Books: 18 years of convenience store work inspired Sayaka Murata's prize-winning Japanese novel

Author Sayaka Murata turned her unhappening life into a novel that won the Akutagawa Prize in 2016, one of Japan's most prestigious literary awards. PHOTO: NYTIMES

For nearly 18 years, Japanese writer Sayaka Murata worked at convenience stores, categorising coffee and croquettes, ringing up rice balls and ramen noodles and greeting customers with the cheery welcome cry of "Irasshaimase".

Such a life would be tedium for most. But the 38-year-old turned it into a novel that won the Akutagawa Prize in 2016, one of Japan's most prestigious literary awards.

That book, Convenience Store Woman, has now become the first of her novels to be translated into English by Ginny Tapley Takemori.

Its unusual heroine Keiko Furukura is, like her creator, an unmarried woman in her 30s who has spent half her life as a lowly convenience store clerk.

That she is all of these makes her, in the eyes of Japanese society, a loser. That she is nevertheless perfectly happy makes her an anomaly.
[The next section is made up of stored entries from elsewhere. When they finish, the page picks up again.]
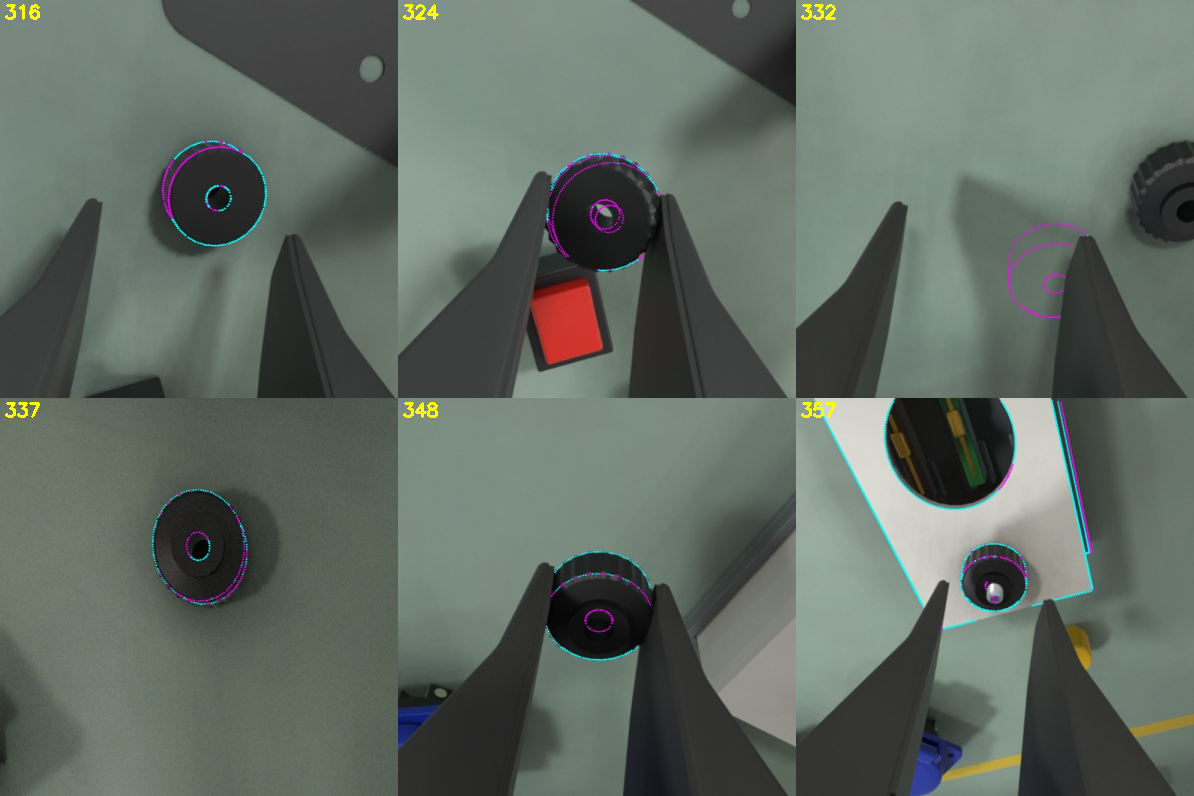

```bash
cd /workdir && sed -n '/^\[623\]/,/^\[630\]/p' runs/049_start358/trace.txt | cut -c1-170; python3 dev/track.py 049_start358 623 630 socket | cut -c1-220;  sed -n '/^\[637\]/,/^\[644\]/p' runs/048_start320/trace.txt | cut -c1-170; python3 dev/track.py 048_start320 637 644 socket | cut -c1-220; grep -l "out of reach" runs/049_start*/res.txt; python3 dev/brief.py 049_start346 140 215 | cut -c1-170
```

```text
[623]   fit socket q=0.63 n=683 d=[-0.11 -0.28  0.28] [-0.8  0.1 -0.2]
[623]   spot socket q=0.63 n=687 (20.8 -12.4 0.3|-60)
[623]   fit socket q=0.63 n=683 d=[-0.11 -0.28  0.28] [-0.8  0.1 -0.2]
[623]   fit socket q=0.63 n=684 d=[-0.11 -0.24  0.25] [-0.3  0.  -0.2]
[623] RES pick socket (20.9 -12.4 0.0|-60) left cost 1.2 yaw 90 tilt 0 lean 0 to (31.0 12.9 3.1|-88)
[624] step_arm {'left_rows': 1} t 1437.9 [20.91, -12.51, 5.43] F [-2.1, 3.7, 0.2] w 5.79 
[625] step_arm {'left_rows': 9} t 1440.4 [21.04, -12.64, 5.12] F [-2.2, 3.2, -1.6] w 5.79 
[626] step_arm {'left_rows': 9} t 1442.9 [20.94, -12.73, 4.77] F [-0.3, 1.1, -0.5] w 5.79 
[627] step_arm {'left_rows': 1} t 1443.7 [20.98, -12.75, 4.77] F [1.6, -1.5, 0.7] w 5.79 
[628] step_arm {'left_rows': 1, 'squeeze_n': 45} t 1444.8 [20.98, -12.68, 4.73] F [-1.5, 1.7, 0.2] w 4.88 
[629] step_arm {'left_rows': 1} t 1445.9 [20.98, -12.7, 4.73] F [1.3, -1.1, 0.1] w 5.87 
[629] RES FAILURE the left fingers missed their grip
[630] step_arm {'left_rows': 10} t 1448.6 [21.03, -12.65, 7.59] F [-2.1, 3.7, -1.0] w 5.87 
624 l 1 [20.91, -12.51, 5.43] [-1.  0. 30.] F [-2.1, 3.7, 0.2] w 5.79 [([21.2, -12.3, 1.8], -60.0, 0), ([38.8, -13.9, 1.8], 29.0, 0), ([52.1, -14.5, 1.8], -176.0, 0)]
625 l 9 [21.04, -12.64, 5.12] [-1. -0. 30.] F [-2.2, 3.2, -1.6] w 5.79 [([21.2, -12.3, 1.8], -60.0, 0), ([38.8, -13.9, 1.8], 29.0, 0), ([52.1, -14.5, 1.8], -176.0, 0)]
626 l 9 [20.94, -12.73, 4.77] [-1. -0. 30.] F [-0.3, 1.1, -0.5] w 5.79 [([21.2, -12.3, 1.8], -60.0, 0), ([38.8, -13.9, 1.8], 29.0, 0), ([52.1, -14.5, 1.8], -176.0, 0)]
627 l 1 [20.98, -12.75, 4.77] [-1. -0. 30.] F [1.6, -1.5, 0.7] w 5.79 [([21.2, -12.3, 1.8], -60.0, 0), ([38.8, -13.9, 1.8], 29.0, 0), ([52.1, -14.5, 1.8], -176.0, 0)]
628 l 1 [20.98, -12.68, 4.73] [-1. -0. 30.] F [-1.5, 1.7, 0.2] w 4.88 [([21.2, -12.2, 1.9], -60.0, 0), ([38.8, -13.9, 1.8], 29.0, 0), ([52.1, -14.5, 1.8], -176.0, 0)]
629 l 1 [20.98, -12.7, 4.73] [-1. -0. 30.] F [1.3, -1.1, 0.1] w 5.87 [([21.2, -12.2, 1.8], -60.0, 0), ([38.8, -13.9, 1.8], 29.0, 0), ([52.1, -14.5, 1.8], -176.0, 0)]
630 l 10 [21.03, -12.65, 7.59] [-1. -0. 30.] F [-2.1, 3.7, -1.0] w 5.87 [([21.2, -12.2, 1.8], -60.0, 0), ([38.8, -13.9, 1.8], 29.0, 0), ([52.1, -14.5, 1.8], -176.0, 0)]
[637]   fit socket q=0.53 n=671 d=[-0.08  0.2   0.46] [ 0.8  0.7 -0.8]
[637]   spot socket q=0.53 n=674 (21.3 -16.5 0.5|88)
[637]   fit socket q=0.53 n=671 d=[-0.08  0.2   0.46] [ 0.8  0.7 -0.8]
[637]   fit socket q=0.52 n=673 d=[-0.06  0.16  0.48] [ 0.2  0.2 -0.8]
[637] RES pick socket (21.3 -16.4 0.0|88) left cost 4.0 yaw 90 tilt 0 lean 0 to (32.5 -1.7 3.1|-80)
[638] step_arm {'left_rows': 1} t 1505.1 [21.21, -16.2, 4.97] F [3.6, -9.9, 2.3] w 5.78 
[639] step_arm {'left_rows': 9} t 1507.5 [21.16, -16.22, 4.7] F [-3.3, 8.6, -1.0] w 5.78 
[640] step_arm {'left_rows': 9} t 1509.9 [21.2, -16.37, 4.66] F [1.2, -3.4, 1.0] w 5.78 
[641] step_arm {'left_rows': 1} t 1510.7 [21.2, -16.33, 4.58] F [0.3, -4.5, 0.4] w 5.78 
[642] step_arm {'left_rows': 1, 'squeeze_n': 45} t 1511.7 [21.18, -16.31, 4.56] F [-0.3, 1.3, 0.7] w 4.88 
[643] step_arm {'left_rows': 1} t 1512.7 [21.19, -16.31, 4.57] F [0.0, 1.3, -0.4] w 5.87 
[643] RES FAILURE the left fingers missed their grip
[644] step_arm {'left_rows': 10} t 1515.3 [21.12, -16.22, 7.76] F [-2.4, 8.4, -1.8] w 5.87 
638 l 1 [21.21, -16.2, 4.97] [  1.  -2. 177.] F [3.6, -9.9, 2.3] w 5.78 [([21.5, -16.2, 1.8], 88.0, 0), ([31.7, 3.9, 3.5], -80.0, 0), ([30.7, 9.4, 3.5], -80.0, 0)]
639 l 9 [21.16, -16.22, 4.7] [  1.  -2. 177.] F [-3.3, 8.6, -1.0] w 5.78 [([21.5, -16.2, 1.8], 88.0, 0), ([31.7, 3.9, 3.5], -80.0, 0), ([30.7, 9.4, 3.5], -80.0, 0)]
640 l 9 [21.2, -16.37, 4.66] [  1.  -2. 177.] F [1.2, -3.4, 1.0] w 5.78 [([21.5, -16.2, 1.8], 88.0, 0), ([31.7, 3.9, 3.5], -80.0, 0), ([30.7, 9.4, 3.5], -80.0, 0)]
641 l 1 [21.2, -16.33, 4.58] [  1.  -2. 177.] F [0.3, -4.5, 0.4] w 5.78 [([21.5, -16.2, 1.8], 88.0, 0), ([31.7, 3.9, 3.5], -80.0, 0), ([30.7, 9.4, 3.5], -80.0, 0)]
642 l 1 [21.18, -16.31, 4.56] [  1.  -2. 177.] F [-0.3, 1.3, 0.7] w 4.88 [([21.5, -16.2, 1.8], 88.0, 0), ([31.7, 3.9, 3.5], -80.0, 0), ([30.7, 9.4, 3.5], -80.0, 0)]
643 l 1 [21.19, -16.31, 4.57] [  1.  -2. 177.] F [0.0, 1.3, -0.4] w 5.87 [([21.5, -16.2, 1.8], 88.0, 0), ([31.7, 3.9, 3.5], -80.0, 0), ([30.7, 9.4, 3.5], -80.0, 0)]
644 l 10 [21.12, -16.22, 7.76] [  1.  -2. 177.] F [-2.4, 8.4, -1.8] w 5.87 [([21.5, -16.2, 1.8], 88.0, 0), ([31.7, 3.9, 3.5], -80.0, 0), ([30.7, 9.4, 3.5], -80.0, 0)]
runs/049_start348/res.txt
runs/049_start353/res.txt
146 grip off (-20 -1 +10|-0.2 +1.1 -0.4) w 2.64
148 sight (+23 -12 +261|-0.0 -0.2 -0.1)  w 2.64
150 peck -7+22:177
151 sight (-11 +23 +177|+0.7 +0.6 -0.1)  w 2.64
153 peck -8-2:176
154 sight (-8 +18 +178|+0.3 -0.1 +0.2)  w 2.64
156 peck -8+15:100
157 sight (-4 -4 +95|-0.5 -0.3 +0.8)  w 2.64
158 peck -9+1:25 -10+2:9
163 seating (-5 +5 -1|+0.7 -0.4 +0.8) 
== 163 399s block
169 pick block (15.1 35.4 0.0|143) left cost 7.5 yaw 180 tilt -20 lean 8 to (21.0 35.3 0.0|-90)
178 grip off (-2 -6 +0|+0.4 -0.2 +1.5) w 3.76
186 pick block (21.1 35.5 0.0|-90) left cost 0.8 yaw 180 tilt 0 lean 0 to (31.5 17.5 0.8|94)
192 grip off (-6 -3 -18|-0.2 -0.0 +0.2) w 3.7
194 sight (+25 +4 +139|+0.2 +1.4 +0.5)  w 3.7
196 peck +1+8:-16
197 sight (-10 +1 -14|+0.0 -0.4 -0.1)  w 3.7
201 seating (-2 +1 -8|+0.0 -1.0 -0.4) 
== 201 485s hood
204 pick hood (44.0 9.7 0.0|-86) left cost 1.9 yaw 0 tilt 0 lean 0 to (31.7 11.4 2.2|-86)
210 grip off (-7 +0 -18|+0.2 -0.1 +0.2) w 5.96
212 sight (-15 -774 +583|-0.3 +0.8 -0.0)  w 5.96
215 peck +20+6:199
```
In the novel, Keiko thinks to herself: "When you work in a convenience store, people often look down on you for working there. I find this fascinating, and I like to look them in the face when they do this to me. And as I do so I always think: that's what a human is."

Says Murata in an e-mail interview through a translator: "I think true happiness means understanding what makes you truly happy and to live for that purpose.

"From the perspective of outsiders, such happiness may seem trite or weird, but as long as one understands what makes him happy, and pursues it accordingly, that would be a wonderful life indeed."

Convenience Store Woman is the 10th novel by Murata, who grew up writing short stories and dreaming of having her works adorn the shelves of a bookshop.

The Akutagawa, which has been awarded to some of the best-known Japanese writers such as Kenzaburo Oe and Ryu Murakami, is the latest in a string of accolades she has accrued for her strange fiction that challenges social mores, such as the Mishima Yukio Prize in 2013 for Of Bones, Of Body Heat, Of Whitening City, a novel about an adolescent girl's sexual awakening in a rapidly developing town.

Even after her Akutagawa Prize success, Murata continued working at the store part-time for some months. The work, she says, gave a kind of rhythm to her life that she needed to write. "I would wake at 2am to write, work my shift from 8am to 1pm, head to a cafe to continue writing and go to bed at 9pm."

While in the cafe, she sketches rough portraits of her characters in a notebook - faces, build and clothes - then constructs a scene around them. She scans the sketch into her computer, prints it out and takes it back to the cafe to refer to while she writes, also by hand.

Her prize-winning fame meant, however, that she could not work in the store without customers recognising her. "Everyone would smile and say 'congratulations'."

Her old anonymity was lost.

It might confound one as to how inspiration can be found in the ordered conformity of the convenience store. But this, maintains Murata, is its most fascinating aspect.

"Everyone repeats each unchanging day. The shop assistants, wearing the usual uniforms, would arrange the sandwiches and croquettes in the usual way while customers buy their usual cigarettes or coffee at their usual time.

"While it was always changing ever so slightly, existing within this eternally unchanging everyday life was extremely interesting."

She does not think conforming to fit into society is necessarily a bad thing. "However, I still think it is important to maintain a sense of discord. I cannot support going too far to quash this sense of discord. If I were to repeatedly do that, I would lose myself in the process."

Marriage, for instance, is something she feels many around her do out of duty rather than desire.

"I have friends who married someone they didn't like out of social pressure," says Murata, who is single. "It is painful to witness."

She says she has just finished writing a "rather dark and painful" story about "a girl who went through a very harsh puberty and believes herself to be an alien".

And after that? She is working on something even stranger, she hints.

If she could change anything about being a woman in Japan today, she would wish for more freedom. "Even though women's bodies are their own, as are their own lives, this freedom we take for granted isn't actually exercised by many who possess it. I wish from the bottom of my heart for a world in which we can live freely."